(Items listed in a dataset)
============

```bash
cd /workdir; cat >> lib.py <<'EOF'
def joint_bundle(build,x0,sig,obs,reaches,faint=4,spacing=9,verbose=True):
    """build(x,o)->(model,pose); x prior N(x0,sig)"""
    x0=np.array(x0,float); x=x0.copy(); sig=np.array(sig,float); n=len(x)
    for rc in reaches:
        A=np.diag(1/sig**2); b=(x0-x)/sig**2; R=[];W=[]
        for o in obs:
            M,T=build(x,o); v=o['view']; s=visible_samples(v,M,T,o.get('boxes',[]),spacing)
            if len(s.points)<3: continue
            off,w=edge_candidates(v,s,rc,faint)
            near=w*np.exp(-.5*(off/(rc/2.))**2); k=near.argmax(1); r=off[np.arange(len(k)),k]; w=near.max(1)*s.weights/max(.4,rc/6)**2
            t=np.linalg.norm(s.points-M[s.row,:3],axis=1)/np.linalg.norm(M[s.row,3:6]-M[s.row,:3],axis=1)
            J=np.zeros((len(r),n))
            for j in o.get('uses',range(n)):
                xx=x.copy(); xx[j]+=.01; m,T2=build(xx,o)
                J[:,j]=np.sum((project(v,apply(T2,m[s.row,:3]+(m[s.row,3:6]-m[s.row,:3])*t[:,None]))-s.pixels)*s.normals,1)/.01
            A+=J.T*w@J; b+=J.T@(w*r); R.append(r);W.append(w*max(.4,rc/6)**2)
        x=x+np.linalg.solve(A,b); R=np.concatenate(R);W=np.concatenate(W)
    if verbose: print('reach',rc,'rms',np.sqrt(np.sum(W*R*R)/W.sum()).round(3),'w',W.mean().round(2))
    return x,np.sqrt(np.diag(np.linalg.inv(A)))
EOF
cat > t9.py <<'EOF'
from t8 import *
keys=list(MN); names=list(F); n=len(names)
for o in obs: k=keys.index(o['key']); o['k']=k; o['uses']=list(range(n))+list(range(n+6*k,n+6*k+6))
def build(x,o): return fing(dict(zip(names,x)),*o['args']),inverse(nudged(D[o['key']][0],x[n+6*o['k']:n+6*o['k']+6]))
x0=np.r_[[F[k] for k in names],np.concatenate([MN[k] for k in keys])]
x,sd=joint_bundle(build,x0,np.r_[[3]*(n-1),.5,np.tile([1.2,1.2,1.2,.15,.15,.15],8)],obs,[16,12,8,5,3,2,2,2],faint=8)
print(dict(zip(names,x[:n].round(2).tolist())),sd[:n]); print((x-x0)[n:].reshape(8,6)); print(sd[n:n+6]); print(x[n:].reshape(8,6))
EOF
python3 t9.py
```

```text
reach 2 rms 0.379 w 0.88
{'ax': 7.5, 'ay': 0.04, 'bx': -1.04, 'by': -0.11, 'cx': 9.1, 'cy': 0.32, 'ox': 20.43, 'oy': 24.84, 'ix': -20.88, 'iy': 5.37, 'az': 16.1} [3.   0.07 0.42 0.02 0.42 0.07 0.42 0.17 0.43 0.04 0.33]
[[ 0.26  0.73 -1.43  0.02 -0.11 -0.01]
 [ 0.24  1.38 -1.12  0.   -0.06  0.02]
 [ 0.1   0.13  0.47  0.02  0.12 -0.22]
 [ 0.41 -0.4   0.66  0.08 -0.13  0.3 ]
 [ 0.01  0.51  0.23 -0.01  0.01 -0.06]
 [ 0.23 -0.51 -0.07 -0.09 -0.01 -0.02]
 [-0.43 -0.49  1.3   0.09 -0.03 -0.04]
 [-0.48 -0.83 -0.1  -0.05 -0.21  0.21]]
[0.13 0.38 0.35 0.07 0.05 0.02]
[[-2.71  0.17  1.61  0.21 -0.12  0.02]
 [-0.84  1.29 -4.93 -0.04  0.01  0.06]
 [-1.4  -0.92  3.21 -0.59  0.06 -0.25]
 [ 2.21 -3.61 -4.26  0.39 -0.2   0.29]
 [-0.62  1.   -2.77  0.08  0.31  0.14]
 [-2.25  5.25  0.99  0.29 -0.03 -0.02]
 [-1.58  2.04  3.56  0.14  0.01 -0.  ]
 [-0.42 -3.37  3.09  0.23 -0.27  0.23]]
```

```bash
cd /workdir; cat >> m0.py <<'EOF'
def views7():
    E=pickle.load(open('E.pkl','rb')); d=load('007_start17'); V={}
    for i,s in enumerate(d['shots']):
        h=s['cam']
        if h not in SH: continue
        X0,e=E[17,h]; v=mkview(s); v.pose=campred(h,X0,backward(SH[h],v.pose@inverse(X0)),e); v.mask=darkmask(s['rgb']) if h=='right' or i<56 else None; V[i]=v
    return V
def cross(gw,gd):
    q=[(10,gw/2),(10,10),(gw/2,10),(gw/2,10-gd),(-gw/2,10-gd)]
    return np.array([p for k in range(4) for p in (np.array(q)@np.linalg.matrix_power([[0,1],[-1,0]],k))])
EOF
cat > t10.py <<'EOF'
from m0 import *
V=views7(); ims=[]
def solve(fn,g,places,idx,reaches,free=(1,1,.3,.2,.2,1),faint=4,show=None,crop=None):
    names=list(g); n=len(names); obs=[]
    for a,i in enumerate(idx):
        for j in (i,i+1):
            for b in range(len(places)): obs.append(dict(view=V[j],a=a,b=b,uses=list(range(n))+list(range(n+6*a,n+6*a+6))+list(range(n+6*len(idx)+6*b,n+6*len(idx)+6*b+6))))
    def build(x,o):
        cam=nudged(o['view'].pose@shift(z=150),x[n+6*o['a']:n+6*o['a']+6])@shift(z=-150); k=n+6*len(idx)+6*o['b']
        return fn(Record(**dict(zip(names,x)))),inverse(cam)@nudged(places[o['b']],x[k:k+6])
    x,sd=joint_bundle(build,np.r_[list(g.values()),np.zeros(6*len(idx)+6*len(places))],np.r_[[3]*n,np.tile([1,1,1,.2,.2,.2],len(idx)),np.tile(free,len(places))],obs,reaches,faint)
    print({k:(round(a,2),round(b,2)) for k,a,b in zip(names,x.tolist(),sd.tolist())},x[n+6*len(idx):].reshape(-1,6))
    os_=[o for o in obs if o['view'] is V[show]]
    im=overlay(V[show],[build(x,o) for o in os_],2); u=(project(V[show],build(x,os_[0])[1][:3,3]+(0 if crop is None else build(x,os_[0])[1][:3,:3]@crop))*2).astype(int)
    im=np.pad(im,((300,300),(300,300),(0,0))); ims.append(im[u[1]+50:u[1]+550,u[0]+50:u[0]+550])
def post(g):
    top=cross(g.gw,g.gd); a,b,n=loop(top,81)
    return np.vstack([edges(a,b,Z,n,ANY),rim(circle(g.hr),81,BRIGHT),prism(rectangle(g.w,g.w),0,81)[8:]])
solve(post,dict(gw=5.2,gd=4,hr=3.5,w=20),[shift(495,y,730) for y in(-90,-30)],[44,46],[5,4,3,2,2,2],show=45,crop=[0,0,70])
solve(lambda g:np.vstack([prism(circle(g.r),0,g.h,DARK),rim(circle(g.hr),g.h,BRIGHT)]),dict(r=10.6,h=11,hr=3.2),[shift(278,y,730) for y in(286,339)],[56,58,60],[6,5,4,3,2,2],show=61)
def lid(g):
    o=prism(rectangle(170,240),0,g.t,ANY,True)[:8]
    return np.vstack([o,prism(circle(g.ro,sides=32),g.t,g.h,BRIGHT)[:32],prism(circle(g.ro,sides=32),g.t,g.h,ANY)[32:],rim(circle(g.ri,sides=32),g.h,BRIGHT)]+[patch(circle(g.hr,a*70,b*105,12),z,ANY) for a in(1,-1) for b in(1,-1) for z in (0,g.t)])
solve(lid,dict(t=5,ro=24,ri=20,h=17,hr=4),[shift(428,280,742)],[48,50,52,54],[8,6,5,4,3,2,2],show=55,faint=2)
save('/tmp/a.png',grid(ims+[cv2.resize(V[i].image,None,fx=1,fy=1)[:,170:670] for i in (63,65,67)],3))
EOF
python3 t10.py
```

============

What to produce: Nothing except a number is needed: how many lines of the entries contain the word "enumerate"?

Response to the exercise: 2